В середине января нас с матерью освободили из-под ареста в Лахоре. Я немедленно вылетела в Карачи, где меня вызвали в налоговое управление. С какой целью? Чтобы дать отчет об имуществе и имущественных обязательствах моего деда, который умер, когда мне было четыре годика. Которому я вовсе не наследовала, то есть ни по какому закону, военному или гражданскому, даже и права не имела отвечать на вопросы, касающиеся его имущества. Но все это не имело значения, с точки зрения начальства. В повестке указывалось, что в случае неявки автоматически последует решение ex parte не в мою пользу. На Клифтон, 70, я прибыла в полночь.

Но уже в два ночи грохот в ворота вырвал меня из постели.

— Что случилось? — спрашиваю я, вспоминая, как коммандос ворвались в мою комнату четырьмя месяцами ранее.

— Полиция окружила дом, — докладывает мне Дост Мохаммед по внутреннему телефону.

Я оделась и спустилась вниз.

— Ваш рейс в семь утра, вылетаете в Лахор, — сообщает мне офицер. — Вы высылаетесь из провинции Синдх.

— Почему? Я только что прибыла по вызову, чтобы отбиваться от обвинений, которые ваш режим выдвигает против нашей семьи.

— Генерал Зия собирается посетить с премьер-министром Каллагэном крикетный матч.

Я онемела.

— А при чем тут я? Я даже не знала, что тут состоится крикетный матч.

— Главный военный администратор не хочет рисковать. Мало ли, а вдруг вам тоже захочется на крикет. Вот он вас и высылает.

В шесть утра меня с полицейским эскортом доставили в аэропорт и посадили в самолет на Лахор. Почему нельзя было блокировать меня на день в Карачи?

Двумя днями позже я со знакомыми сижу за ланчем в Лахоре. Снова прибывает полиция, окружает дом.

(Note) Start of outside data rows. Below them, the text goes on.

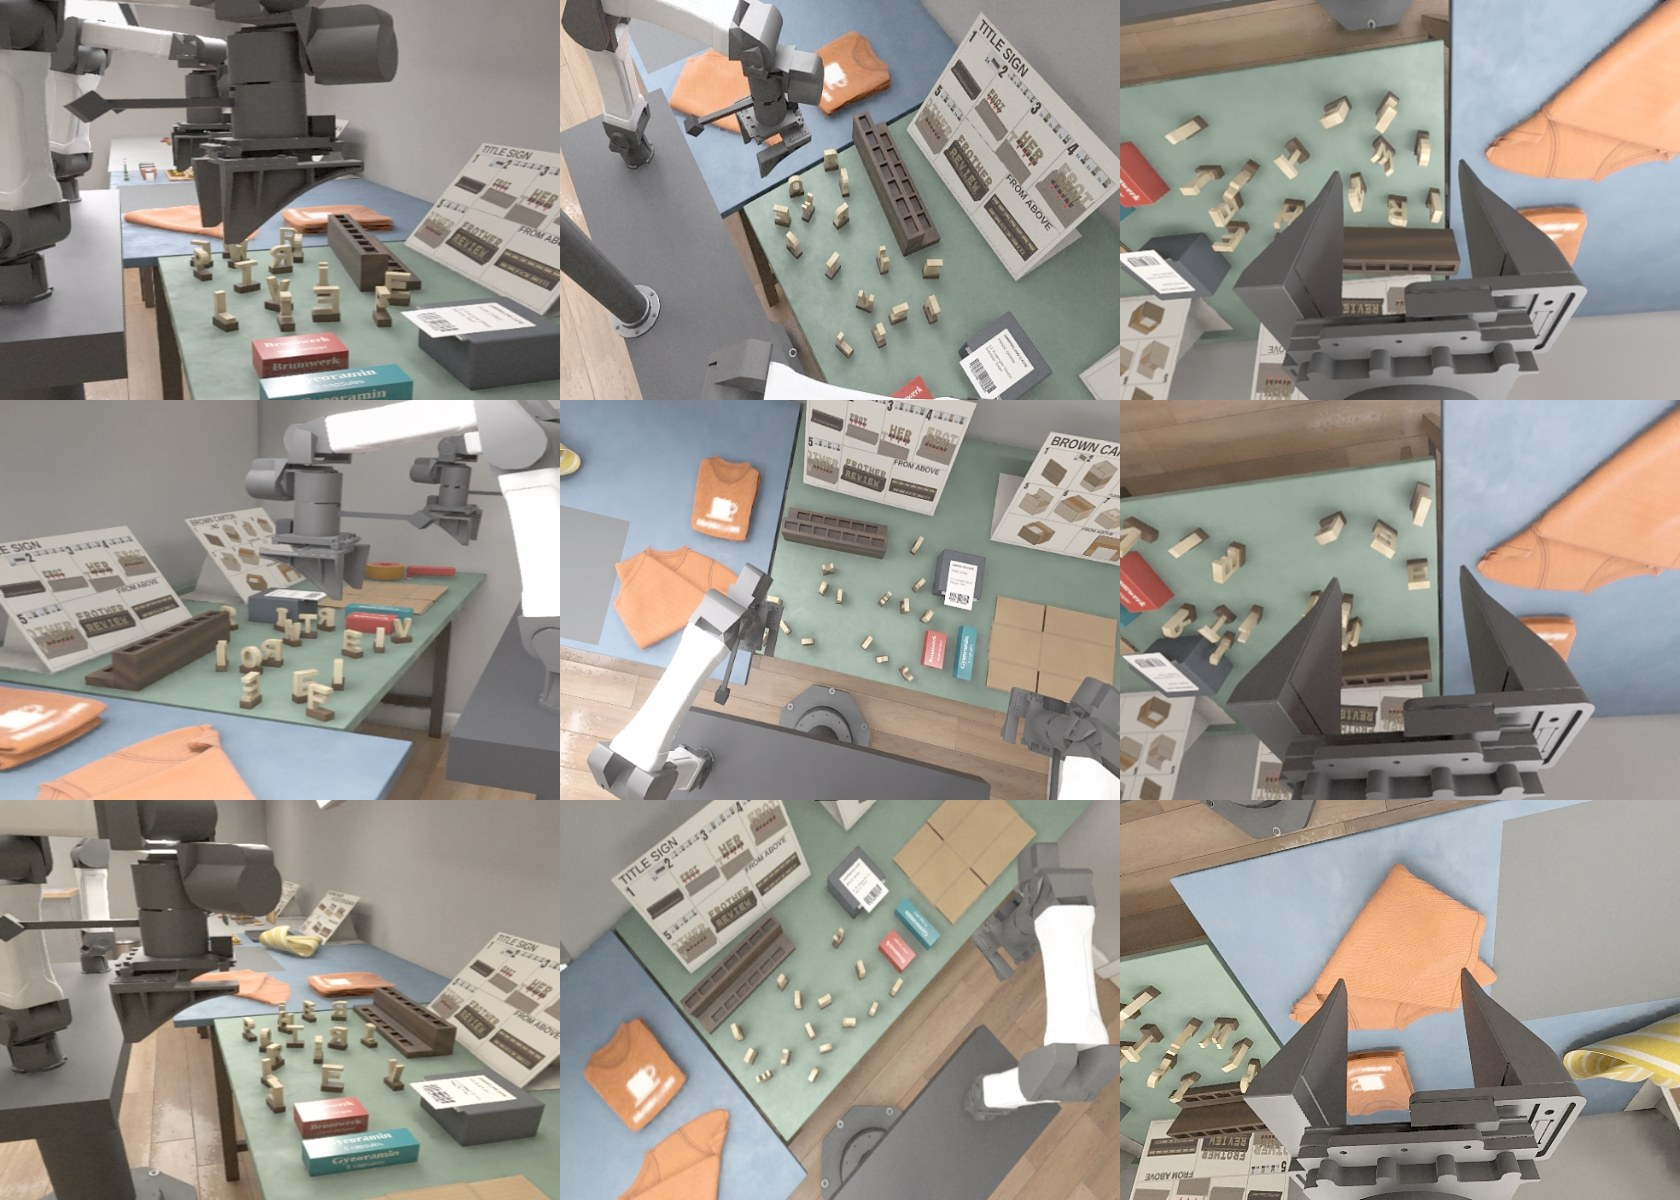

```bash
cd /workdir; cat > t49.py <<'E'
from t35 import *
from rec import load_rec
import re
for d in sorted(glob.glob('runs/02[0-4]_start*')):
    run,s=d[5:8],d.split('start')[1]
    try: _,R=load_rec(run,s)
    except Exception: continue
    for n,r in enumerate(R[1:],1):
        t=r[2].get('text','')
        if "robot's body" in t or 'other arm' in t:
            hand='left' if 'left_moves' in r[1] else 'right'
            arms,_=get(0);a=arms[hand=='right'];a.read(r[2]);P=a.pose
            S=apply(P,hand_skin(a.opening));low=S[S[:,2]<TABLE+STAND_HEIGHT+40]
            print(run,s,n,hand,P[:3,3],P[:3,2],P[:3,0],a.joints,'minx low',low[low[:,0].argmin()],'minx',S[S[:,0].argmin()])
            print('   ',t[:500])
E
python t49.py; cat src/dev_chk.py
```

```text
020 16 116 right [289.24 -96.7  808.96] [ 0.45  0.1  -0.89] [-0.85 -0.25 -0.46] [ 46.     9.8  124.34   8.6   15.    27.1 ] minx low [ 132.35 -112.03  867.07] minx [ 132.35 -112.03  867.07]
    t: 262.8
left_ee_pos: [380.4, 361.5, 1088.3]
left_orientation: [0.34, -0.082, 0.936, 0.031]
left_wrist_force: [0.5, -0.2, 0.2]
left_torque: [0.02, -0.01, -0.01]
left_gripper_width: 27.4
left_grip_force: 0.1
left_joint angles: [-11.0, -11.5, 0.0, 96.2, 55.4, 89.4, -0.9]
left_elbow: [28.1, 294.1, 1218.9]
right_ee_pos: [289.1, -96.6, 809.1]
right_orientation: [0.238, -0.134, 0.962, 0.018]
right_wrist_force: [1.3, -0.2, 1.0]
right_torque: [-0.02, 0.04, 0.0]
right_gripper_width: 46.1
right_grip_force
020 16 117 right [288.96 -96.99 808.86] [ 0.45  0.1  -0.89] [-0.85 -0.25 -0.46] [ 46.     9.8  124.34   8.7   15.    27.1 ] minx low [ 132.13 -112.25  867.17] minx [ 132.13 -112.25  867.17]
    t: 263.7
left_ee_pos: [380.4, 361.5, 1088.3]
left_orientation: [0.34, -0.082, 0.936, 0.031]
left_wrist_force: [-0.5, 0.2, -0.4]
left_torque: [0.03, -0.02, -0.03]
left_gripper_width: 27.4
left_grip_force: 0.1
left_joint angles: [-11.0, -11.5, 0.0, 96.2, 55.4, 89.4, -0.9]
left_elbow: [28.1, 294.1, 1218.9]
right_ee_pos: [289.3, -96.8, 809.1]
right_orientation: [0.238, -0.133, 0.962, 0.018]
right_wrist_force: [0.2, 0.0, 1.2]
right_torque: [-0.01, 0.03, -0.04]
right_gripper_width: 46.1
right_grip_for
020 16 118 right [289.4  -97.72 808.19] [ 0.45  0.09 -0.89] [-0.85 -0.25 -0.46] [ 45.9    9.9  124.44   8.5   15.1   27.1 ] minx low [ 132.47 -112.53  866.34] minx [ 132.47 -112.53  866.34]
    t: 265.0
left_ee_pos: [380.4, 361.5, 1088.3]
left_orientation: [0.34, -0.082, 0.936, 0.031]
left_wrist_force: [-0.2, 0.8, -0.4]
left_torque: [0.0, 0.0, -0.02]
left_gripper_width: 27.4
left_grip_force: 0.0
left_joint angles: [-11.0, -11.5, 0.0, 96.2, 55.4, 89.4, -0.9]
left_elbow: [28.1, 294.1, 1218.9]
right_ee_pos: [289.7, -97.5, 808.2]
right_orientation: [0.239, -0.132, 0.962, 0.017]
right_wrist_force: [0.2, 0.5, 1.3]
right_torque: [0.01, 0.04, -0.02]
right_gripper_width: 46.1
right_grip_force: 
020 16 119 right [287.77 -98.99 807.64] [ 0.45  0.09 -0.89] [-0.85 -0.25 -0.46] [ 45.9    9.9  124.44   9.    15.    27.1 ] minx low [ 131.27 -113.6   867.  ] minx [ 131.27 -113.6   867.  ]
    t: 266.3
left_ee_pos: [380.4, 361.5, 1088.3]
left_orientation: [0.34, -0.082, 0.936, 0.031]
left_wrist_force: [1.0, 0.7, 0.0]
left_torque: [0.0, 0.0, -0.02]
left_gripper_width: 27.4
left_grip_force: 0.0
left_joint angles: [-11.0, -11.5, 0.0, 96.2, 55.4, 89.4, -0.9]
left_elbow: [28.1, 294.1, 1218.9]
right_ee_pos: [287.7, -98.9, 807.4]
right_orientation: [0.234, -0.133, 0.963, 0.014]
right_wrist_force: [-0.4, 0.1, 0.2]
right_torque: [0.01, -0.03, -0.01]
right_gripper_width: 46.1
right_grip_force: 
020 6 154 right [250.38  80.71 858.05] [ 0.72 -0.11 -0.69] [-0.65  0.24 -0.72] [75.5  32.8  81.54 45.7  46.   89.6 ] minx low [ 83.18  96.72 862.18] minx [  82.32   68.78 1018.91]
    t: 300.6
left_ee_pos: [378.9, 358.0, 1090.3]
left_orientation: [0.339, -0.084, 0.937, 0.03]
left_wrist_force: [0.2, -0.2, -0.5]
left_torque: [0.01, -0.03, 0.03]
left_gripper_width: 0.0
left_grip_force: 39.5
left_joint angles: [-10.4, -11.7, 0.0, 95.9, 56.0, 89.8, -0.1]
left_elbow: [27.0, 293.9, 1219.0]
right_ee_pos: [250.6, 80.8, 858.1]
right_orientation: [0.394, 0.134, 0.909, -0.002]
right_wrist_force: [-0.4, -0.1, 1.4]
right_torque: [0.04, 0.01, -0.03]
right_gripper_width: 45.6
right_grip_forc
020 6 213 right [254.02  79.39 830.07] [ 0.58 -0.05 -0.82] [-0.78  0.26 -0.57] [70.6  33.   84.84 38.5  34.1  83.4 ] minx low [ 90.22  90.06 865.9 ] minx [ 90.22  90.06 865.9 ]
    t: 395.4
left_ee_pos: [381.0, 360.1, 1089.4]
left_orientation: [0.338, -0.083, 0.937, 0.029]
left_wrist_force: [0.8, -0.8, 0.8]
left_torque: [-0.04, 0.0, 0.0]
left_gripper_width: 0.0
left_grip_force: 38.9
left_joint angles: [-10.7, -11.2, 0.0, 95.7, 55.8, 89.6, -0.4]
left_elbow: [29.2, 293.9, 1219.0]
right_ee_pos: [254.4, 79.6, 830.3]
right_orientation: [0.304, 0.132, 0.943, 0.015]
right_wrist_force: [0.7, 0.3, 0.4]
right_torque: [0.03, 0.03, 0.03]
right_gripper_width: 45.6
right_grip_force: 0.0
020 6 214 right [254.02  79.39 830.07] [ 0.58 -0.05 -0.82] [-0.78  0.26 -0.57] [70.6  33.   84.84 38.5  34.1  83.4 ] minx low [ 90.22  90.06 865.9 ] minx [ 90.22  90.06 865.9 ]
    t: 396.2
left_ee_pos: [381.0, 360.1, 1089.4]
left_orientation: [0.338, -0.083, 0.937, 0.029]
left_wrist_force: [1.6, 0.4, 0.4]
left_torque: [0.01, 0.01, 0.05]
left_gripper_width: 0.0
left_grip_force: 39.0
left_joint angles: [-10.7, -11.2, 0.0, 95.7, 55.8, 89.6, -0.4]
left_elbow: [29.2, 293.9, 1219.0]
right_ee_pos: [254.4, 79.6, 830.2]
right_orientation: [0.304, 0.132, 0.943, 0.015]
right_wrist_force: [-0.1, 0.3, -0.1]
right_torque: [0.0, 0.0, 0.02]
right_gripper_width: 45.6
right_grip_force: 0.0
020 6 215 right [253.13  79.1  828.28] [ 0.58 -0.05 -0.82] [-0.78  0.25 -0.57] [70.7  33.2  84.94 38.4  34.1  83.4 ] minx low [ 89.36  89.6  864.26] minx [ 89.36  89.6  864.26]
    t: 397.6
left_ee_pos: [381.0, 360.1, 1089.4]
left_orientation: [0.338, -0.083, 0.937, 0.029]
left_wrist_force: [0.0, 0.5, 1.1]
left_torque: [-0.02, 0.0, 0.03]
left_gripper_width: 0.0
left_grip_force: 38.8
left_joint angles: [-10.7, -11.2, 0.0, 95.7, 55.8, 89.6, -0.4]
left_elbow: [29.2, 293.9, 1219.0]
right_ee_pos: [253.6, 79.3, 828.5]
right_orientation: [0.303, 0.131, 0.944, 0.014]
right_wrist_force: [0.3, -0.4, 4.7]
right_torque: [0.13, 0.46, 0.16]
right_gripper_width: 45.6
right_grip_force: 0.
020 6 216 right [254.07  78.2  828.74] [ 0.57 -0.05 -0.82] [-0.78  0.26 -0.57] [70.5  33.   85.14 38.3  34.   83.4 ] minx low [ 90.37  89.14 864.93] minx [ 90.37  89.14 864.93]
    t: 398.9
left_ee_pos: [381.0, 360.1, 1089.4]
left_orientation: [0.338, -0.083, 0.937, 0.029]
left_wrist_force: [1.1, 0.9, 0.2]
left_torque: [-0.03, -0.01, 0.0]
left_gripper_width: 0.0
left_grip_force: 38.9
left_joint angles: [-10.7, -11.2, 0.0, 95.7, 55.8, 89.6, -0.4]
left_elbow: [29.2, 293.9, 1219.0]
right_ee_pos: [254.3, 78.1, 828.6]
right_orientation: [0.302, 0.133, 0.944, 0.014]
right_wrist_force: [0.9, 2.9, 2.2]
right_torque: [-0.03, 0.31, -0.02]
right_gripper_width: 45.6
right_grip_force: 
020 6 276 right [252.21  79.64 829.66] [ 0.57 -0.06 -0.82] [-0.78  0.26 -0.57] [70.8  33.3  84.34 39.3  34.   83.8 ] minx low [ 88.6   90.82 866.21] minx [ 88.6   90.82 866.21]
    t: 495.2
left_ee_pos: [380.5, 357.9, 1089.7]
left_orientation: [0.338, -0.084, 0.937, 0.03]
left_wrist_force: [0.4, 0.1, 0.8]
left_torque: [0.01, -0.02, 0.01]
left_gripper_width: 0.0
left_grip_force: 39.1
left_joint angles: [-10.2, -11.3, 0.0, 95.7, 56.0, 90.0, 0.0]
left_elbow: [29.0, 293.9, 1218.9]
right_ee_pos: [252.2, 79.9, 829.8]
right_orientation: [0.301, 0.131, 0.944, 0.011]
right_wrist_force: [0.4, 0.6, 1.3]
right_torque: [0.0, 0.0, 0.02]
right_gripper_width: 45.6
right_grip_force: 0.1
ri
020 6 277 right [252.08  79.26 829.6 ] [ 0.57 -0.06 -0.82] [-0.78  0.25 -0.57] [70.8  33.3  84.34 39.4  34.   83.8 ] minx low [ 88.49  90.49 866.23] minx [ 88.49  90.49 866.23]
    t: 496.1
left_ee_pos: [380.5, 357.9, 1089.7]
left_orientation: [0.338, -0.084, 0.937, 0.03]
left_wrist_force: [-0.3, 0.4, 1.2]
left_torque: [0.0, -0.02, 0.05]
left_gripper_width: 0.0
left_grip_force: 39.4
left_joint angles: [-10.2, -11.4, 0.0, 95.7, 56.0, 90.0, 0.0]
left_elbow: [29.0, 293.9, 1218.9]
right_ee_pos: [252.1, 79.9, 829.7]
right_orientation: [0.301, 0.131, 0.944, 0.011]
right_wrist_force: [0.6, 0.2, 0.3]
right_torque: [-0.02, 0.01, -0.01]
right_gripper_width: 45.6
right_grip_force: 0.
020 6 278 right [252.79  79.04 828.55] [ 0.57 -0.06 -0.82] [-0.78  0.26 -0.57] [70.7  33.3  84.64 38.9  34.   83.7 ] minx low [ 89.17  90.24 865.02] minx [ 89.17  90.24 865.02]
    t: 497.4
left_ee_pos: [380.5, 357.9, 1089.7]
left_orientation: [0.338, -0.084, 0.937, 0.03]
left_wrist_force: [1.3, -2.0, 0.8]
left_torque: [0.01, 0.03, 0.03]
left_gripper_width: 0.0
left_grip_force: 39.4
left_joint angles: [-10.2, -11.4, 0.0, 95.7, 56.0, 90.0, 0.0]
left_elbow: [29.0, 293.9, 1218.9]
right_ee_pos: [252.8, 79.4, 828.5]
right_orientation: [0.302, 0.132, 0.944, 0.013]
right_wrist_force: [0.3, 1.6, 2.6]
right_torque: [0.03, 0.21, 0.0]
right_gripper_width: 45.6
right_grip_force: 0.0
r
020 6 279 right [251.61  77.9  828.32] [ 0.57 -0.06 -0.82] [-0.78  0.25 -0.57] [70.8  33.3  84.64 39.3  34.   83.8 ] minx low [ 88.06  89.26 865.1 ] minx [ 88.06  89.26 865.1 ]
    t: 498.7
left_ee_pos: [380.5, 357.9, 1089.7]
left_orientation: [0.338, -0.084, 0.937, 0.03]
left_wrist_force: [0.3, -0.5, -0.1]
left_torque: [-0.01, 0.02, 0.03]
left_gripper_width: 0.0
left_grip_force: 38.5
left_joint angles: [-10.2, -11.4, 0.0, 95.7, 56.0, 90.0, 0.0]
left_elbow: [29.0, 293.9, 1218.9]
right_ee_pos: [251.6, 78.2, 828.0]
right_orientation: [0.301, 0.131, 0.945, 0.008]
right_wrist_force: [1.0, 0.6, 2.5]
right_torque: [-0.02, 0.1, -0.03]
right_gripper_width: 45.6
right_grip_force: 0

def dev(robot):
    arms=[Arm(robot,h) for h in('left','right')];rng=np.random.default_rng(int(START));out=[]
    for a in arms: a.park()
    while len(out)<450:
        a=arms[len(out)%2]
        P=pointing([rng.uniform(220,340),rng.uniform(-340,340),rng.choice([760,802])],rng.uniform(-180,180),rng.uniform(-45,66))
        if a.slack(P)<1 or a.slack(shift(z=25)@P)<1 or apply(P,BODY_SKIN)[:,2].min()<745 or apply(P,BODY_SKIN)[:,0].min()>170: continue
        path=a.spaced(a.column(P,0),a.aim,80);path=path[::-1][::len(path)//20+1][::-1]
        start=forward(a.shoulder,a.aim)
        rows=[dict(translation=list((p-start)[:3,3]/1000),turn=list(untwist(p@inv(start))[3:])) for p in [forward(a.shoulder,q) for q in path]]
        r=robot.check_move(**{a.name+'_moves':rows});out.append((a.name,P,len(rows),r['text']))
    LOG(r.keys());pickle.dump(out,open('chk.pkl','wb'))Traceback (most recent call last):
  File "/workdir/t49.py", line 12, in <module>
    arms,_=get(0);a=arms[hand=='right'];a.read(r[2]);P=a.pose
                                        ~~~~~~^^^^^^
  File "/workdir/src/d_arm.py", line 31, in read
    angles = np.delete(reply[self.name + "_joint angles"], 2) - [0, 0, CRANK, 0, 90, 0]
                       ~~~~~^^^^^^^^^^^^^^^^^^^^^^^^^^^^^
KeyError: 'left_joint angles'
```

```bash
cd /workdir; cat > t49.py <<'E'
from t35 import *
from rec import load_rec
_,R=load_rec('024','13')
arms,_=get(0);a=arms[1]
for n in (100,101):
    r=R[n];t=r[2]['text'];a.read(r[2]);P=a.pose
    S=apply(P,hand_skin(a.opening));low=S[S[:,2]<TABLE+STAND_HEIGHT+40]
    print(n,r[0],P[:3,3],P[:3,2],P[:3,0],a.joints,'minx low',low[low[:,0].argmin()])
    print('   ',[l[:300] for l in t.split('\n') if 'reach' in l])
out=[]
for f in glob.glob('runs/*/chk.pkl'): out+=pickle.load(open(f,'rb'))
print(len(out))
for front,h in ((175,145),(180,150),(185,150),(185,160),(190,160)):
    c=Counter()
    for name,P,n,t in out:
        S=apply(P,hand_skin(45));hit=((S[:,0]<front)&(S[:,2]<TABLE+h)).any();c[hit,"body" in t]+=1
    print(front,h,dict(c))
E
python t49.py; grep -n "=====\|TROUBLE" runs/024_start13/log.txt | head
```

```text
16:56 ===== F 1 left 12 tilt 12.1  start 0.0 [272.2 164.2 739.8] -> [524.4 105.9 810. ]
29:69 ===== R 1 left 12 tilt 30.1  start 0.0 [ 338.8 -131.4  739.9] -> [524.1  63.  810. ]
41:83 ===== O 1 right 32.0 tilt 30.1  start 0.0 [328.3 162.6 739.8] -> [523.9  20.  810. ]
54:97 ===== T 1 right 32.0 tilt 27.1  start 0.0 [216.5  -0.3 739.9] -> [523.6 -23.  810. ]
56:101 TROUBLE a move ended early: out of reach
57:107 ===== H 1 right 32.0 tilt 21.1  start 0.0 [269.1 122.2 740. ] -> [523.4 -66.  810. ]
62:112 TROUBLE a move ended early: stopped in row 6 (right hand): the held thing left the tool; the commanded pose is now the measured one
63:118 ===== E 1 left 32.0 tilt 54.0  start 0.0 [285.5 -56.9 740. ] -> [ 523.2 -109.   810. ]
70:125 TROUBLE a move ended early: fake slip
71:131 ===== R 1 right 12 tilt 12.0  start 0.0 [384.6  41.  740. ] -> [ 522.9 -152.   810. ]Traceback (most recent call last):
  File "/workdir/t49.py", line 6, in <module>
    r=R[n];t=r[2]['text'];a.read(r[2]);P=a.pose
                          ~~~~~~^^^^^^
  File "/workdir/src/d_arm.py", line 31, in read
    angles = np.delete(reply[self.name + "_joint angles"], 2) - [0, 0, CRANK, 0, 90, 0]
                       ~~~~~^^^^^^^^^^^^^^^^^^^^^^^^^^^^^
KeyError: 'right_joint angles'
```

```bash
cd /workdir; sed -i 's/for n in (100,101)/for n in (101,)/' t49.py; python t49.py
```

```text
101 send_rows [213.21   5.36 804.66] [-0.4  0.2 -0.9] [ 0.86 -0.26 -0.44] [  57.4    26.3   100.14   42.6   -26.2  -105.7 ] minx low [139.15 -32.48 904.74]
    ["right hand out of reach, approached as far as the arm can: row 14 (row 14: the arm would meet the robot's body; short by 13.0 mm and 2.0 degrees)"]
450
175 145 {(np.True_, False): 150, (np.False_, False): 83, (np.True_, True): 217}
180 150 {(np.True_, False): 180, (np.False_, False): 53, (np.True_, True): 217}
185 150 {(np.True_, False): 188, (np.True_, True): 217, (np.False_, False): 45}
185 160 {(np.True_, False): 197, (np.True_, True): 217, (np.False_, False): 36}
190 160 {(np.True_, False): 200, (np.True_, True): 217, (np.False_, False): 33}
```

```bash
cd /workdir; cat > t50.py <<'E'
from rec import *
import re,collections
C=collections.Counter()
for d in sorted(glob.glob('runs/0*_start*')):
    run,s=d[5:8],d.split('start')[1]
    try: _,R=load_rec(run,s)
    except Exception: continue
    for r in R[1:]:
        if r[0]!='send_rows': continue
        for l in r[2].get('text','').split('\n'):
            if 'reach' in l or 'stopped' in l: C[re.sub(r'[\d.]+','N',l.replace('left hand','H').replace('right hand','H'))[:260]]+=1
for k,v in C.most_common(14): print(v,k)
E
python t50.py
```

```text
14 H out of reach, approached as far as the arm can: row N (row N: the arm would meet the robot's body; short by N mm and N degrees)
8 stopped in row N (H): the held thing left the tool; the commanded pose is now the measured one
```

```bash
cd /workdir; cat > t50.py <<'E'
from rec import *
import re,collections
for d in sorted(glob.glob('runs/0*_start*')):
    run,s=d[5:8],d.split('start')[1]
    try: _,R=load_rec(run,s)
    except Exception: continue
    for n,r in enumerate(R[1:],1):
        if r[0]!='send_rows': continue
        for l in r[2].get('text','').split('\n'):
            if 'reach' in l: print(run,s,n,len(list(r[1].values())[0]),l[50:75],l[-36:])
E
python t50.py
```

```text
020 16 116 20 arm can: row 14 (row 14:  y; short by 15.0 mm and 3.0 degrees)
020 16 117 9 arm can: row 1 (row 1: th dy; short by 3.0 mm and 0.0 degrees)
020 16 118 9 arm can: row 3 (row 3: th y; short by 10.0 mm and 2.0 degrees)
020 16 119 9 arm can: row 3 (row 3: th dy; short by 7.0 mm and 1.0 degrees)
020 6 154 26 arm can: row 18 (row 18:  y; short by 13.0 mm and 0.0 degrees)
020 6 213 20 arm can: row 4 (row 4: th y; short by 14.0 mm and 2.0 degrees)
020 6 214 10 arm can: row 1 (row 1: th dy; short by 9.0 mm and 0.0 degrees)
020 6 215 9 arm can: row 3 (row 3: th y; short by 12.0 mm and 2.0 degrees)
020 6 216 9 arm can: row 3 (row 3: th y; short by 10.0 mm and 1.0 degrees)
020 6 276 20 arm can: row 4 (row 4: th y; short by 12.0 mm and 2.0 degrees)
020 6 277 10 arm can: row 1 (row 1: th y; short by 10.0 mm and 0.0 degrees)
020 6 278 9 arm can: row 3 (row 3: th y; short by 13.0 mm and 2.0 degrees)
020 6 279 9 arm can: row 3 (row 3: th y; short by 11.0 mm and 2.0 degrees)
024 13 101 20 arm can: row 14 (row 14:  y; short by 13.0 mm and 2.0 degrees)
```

— Вы задерживаетесь на пять дней, — сообщает офицер.

— На каком основании?

— Годовщина смерти Дата-сахиба. — Это я и без него знаю. Дата-сахиб — один из наиболее почитаемых наших святых. — Чтобы вы не смогли пойти помолиться на его могиле.

Снова мы с матерью взаперти. Она раскладывает пасьянсы, я расхаживаю по комнате. Почту не доставляют, телефон не звонит, отключен. Когда в начале февраля меня выпускают, сразу же направляюсь к отцу. Из-за всех этих арестов я пропустила три свидания. Не пропускаю заседаний суда.

Несмотря на заверения главного судьи, что процесс будет открыт для репортеров, пройдет «при свете дня», 25 января, когда начал давать показания отец, зал оказался закрыт для доступа наблюдателей. Всему миру разрешалось слушать доводы обвинения. Но никому не разрешили выслушать другую сторону. Раздраженный пристрастностью суда, отец уже отстранил защитников от участия в процессе. Теперь он вообще отказался давать показания и безучастно сидел в своем боксе. Главный судья из Пенджаба воспользовался закрытым характером заседания для расистских наскоков против синдхов, населяющих юг Пакистана, к которым принадлежит отец. Как отец, так и руководство ПНП призывали к пересмотру дела на этом основании, но безуспешно.

Я помогала с процессом, мать посещала города Пенджаба, включая Касур, где она молилась в усыпальнице мусульманского святого Бубы Буллы Шаха.

— Съезди в Синдх, — сказал мне отец на очередном свидании. — Вы с матерью сосредоточились на Пенджабе. Мобилизуй активистов, пусть организуют тебе поездку.

Поездку из Карачи в Ларкану подготавливали с достаточной осторожностью. Предлог — помолиться на могилах предков. Мать прислала мне записку. «Не ругай и не критикуй Зию, сосредоточься на высоких ценах. Постарайся высоко держать флаг нашей партии», — писала мне мать из Лахора по возвращении из засекреченной поездки в Мултан к семьям погибших на текстильной фабрике рабочих. Она прислала мне списки арестованных, семьи которых нужно посетить, сколько кому выдать денег, в зависимости от числа детей. «Если арестован единственный кормилец, пометь адрес, чтобы высылать деньги ежемесячно, до освобождения, — писала она и заключила следующим советом: — Возьми „мерседес". Большая машина, прочная и надежная. С любовью — твоя мама».

Наша семейная газета «Мусават» сообщила о моем отъезде и маршруте, и 14 февраля я отправилась в первую поездку в Синдх, взяв с собою спичрайтера, репортера и фотографа из «Мусават». Сопровождала меня бегума Сумро, руководительница женского крыла ПНП Синдха.